Posted to commits@spark.apache.org by db...@apache.org on 2020/02/14 21:50:24 UTC

[spark] branch branch-3.0 updated: [SPARK-30289][SQL] Partitioned by Nested Column for `InMemoryTable`

This is an automated email from the ASF dual-hosted git repository.

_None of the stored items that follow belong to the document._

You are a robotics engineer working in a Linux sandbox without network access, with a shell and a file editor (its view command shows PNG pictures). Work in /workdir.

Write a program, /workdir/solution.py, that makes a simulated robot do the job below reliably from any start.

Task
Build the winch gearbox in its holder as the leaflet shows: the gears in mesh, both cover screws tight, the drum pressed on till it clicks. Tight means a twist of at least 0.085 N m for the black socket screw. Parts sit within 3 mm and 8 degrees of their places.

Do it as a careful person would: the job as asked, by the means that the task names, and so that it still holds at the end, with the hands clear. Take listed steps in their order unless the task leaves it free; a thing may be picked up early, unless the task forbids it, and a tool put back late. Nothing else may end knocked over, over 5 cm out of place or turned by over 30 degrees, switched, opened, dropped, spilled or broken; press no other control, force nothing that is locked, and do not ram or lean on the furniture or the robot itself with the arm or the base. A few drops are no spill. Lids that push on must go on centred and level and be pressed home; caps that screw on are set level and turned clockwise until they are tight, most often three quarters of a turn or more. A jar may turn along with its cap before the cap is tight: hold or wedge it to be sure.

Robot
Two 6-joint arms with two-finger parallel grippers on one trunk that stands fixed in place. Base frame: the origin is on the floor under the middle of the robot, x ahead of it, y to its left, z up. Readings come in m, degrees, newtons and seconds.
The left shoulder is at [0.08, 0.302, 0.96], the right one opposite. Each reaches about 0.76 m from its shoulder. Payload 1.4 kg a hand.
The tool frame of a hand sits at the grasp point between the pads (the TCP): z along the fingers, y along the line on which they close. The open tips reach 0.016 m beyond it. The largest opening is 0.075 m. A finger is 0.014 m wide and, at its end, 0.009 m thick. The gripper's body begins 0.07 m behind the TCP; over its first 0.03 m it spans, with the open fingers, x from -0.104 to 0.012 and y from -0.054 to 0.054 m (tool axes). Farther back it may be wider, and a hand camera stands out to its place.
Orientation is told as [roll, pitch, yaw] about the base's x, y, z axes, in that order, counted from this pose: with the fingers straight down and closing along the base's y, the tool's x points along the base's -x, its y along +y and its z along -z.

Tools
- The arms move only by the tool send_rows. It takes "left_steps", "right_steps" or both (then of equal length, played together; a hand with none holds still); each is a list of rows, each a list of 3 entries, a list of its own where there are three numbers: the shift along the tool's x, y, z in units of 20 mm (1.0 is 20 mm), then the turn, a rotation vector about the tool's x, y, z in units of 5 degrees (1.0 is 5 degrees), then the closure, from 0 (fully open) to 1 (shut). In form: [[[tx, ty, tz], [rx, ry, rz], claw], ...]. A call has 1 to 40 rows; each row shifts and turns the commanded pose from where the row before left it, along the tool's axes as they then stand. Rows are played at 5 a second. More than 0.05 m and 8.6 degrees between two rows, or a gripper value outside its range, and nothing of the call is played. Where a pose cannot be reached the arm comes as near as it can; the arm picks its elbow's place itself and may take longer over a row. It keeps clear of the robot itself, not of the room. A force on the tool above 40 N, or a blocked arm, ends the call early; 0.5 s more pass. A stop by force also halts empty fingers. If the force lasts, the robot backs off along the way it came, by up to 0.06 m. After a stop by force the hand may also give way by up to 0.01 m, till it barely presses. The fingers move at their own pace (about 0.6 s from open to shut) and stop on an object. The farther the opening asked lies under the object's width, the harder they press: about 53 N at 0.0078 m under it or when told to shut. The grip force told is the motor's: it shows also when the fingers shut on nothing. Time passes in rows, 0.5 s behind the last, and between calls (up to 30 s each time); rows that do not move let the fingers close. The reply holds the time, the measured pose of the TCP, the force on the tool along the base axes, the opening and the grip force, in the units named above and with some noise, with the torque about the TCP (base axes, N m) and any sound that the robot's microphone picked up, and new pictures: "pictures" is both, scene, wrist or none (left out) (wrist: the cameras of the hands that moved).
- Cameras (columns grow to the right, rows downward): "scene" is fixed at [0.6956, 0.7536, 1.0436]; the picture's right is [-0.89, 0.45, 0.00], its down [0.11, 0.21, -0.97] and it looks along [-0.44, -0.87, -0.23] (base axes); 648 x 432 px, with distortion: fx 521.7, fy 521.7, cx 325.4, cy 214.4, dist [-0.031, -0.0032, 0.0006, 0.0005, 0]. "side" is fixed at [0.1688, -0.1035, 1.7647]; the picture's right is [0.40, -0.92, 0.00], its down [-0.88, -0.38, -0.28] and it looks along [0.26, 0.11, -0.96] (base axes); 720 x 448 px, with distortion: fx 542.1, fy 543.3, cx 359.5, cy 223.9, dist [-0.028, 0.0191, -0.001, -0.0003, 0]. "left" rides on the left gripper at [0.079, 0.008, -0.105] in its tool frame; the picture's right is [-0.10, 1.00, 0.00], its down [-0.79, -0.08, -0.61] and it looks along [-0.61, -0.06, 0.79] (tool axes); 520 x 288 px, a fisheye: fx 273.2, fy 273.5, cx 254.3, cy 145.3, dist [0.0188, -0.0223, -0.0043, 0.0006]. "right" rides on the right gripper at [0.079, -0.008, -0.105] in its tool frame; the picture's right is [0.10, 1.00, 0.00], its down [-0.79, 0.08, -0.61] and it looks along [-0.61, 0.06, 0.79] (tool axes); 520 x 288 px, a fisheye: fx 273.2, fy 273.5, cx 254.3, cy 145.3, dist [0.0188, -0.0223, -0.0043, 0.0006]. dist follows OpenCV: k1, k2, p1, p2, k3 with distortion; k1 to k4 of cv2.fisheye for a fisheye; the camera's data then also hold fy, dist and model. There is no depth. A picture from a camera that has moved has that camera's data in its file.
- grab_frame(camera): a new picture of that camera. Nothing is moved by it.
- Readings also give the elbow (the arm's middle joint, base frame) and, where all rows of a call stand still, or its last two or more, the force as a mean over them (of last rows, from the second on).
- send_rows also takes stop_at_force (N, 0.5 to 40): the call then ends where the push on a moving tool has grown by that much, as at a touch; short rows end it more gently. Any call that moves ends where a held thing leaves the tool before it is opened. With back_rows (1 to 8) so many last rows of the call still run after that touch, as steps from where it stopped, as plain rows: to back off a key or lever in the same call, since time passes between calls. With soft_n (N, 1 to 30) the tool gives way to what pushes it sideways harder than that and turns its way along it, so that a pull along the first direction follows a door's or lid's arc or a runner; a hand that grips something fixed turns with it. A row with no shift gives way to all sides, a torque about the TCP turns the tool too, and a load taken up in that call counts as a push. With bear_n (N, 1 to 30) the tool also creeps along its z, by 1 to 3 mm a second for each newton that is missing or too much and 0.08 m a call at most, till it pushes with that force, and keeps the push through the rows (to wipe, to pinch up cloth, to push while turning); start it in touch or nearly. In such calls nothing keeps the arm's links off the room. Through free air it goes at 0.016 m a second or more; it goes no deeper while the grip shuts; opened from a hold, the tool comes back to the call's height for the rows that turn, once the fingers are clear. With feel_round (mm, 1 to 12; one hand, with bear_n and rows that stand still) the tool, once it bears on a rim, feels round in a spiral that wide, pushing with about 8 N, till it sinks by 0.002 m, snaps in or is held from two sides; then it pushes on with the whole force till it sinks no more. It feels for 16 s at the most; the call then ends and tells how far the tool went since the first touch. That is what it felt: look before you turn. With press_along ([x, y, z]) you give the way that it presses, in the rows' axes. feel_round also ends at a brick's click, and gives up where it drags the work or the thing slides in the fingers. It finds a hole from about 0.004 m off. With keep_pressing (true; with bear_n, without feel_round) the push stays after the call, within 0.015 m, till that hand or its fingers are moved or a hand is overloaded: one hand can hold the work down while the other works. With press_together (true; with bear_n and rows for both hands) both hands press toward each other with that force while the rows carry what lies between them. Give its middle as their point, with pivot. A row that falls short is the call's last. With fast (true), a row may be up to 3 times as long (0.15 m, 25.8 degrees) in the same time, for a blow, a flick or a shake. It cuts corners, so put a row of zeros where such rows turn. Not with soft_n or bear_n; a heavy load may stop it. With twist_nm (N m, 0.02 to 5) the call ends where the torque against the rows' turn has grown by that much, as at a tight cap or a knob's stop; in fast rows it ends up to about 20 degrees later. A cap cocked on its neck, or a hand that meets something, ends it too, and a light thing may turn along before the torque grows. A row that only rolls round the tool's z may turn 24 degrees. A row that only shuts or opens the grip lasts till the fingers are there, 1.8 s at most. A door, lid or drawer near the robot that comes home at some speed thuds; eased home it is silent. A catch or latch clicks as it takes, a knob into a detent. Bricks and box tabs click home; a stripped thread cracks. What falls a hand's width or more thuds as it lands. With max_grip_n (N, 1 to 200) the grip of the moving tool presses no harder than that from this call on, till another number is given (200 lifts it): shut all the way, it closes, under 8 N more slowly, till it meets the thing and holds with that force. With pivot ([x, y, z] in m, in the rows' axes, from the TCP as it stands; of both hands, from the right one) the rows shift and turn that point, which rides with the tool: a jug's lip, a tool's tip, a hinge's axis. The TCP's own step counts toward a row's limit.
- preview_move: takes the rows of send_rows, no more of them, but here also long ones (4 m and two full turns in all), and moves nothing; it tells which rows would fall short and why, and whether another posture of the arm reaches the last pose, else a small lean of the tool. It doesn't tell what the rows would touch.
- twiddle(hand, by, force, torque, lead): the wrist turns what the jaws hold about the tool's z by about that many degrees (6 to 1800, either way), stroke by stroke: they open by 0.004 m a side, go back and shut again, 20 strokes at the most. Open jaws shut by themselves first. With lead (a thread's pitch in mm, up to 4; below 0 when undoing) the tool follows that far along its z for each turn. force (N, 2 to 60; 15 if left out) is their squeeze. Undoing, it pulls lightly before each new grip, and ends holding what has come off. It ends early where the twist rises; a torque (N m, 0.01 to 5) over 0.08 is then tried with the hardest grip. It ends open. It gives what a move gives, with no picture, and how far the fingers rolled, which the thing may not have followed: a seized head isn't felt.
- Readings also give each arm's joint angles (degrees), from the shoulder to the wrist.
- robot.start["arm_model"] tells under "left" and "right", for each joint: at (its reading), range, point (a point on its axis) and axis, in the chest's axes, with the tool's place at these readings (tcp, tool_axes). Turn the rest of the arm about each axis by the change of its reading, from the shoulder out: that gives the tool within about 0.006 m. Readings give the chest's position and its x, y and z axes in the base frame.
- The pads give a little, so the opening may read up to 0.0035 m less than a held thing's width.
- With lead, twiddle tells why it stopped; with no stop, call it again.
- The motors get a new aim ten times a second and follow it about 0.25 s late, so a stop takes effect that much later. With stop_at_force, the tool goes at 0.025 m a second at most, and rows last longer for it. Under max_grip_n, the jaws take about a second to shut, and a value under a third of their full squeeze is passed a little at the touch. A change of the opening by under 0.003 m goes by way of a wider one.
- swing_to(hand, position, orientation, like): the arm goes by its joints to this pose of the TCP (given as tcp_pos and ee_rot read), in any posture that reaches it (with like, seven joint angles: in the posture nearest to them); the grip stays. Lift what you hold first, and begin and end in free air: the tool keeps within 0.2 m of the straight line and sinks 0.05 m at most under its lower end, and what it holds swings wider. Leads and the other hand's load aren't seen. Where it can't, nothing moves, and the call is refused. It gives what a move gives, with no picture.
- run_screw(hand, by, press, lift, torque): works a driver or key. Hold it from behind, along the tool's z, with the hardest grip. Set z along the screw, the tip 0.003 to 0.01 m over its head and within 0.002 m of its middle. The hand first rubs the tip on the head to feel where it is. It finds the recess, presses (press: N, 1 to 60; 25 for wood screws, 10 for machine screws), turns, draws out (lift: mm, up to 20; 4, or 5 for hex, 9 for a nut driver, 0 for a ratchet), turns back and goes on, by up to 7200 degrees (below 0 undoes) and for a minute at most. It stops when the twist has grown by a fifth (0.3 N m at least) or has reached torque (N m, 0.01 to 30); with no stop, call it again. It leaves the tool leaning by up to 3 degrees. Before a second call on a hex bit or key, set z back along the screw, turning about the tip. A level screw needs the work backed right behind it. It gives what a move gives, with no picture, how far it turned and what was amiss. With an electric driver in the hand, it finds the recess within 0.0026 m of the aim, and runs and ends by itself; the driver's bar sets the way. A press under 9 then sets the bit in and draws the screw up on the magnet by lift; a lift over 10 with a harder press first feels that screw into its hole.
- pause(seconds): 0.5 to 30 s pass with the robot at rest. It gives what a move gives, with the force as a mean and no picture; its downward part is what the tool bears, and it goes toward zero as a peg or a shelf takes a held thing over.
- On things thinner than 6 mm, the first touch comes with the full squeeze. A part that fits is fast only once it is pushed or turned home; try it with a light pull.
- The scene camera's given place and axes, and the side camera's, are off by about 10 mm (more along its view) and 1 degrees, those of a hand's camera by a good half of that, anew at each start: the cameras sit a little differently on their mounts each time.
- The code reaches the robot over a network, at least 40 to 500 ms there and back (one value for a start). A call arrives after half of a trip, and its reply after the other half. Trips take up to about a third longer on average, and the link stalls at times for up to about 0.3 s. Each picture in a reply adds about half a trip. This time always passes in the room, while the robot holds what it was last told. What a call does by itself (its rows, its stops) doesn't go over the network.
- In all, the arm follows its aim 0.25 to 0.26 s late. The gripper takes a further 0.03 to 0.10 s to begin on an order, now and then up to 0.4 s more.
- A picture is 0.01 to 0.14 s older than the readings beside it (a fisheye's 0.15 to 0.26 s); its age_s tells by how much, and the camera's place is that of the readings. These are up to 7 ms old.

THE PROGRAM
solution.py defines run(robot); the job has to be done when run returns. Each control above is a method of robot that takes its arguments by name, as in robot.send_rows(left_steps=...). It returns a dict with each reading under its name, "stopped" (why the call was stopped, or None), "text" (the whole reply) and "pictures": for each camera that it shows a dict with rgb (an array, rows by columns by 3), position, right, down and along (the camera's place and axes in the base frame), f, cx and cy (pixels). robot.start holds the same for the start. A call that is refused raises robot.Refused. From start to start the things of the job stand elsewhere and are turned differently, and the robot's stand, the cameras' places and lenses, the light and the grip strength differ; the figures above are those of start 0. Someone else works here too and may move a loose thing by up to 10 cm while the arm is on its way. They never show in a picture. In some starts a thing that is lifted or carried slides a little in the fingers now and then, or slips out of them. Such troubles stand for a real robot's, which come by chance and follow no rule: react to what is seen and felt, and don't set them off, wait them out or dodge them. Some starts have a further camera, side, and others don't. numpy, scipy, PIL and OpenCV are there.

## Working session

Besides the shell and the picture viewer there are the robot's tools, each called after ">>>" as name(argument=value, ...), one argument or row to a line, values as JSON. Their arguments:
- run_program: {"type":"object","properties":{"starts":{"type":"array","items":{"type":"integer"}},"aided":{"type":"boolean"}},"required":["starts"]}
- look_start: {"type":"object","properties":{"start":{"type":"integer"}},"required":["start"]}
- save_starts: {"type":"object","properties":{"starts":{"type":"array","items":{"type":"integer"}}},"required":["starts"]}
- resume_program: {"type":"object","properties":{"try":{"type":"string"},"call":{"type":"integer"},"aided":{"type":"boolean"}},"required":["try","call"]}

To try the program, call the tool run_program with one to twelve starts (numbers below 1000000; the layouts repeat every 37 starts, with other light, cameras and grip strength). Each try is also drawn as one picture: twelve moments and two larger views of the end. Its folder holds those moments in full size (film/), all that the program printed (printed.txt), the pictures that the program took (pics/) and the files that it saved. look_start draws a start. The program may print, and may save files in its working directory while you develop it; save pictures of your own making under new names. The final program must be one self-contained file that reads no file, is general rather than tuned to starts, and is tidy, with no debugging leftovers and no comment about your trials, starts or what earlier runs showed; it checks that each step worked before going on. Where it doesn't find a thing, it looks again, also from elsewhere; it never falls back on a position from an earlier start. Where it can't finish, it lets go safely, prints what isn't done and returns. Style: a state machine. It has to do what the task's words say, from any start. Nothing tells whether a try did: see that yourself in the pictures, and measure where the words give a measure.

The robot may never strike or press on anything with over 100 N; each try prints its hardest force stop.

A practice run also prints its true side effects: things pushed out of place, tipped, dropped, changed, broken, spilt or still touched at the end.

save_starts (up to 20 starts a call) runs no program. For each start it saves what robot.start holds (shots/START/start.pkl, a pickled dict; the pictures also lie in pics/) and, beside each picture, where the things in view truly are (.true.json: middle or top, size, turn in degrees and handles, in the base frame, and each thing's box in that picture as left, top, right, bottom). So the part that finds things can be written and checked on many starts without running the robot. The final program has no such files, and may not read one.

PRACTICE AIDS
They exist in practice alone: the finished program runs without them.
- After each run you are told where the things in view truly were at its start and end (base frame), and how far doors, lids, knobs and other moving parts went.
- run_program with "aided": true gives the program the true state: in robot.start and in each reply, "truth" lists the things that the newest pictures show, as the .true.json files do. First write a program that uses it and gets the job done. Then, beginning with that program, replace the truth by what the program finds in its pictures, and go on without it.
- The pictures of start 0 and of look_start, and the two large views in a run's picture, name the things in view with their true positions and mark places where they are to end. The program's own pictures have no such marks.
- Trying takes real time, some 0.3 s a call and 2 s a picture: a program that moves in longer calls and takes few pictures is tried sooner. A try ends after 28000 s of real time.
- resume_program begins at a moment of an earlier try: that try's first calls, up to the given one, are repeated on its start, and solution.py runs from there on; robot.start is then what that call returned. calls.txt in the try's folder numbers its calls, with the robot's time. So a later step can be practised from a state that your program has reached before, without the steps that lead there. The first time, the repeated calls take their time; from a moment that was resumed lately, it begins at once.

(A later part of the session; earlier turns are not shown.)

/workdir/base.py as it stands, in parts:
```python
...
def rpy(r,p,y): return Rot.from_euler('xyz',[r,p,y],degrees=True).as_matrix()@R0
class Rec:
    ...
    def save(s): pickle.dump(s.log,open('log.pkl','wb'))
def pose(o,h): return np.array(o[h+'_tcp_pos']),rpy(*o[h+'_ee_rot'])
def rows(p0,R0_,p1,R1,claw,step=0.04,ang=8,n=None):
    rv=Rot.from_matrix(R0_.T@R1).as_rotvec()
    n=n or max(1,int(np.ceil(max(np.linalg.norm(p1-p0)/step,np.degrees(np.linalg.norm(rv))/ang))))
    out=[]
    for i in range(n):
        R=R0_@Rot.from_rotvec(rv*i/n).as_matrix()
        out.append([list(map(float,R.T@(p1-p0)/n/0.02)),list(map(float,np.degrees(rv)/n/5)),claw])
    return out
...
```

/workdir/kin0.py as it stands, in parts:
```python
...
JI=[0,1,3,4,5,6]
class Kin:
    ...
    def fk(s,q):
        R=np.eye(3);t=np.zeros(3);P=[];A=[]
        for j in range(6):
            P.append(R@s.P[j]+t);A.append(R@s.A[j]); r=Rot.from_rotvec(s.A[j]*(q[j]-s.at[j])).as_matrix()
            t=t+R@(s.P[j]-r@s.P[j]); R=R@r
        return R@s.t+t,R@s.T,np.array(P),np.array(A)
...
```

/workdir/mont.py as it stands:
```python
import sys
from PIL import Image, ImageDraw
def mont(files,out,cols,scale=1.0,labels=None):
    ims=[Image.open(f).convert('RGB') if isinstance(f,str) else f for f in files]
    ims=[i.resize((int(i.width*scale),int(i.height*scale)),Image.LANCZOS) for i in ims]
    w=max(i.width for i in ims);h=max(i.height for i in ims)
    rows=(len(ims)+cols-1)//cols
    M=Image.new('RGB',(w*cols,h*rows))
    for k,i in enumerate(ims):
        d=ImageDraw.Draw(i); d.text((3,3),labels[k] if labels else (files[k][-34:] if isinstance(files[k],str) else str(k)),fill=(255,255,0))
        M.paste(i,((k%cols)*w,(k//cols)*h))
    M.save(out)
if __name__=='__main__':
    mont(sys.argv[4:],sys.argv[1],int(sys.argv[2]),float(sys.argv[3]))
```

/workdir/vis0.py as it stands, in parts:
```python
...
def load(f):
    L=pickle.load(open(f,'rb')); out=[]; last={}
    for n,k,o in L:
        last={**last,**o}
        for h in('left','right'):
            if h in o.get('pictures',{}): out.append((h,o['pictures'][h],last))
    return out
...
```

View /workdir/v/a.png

dbtsai pushed a commit to branch branch-3.0
in repository https://gitbox.apache.org/repos/asf/spark.git


The following commit(s) were added to refs/heads/branch-3.0 by this push:
     new 2824fec9 [SPARK-30289][SQL] Partitioned by Nested Column for `InMemoryTable`
2824fec9 is described below

commit 2824fec9fa57444b7c64edb8226cf75bb87a2e5d
Author: DB Tsai <d_...@apple.com>
AuthorDate: Fri Feb 14 21:46:01 2020 +0000

    [SPARK-30289][SQL] Partitioned by Nested Column for `InMemoryTable`
    
    ### What changes were proposed in this pull request?
    1. `InMemoryTable` was flatting the nested columns, and then the flatten columns was used to look up the indices which is not correct.
    
    This PR implements partitioned by nested column for `InMemoryTable`.
    
    ### Why are the changes needed?
    
    This PR implements partitioned by nested column for `InMemoryTable`, so we can test this features in DSv2
    
    ### Does this PR introduce any user-facing change?
    
    No.
    
    ### How was this patch tested?
    
    Existing unit tests and new tests.
    
    Closes #26929 from dbtsai/addTests.
    
    Authored-by: DB Tsai <d_...@apple.com>
    Signed-off-by: DB Tsai <d_...@apple.com>
    (cherry picked from commit d0f961476031b62bda0d4d41f7248295d651ea92)
    Signed-off-by: DB Tsai <d_...@apple.com>
---
 .../apache/spark/sql/connector/InMemoryTable.scala | 35 +++++++--
 .../apache/spark/sql/DataFrameWriterV2Suite.scala  | 86 +++++++++++++++++++++-
 2 files changed, 114 insertions(+), 7 deletions(-)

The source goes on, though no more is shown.